When you get in a funk, and you just don't know what to do to get out of it, what else is there to do but wallow?


There's a flavor I'm currently craving for. It's been nagging at me since early this morning, and I can imagine what it smells like, but I can't seem to pinpoint what and where this smell comes from. Now that I'm purposely trying to figure out what that imaginary smell is, I think what I'm looking for is the sweet, crunchy bits from Red Ribbon's Coffee Crumble, or that snowy cake from Becky's Kitchen. Yea, just the crunchy bits. I'm weird.

Memories haunt us, thrill us, taunt us. But they will always stay there, boxed forever in time.


I remember speaking at my grandmother's wake, telling everyone the story of how I dreamt of her the night before she died, on the eve of my birthday.

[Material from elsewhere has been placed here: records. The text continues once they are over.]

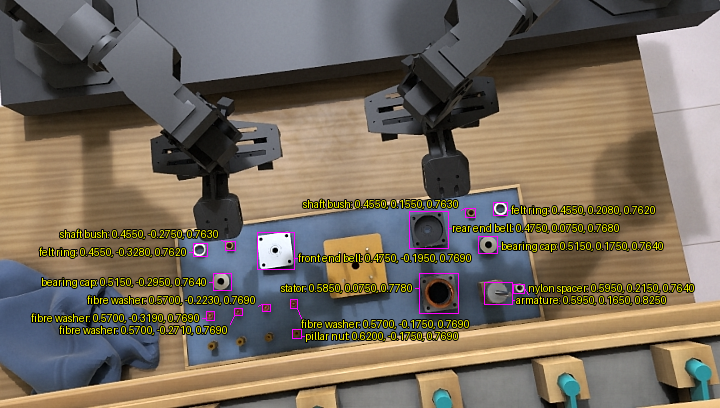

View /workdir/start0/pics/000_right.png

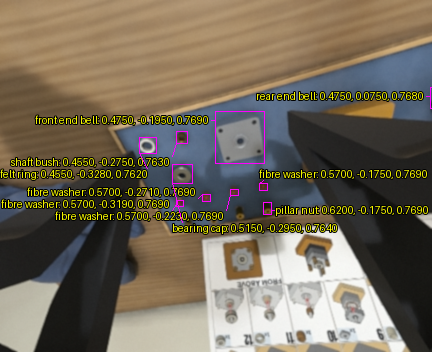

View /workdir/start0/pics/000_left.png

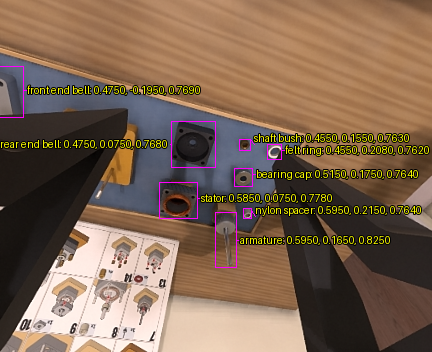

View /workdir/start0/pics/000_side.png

I remember breaking down in front of the crowd, her ashes in a jar beside me. Also, I remember my grandfather. In his study, I learned the words that I still live by, to this day. He told me that it didn't matter if you weren't so rich, so long as you don't have enemies, so long as you don't step on others, so long as you are loved by people, so long as you live your dreams. I'll remember forever.

When I need comforting, should I still be the one to comfort you?


I often have trouble getting my point across. I'm a jumble of thoughts. A mess of ideas. My words, they don't make sense as a whole most of the time, just like this post, but when you take them bit by bit, some of them might actually mean something.

Will you be my glue, and help me hold my pieces together?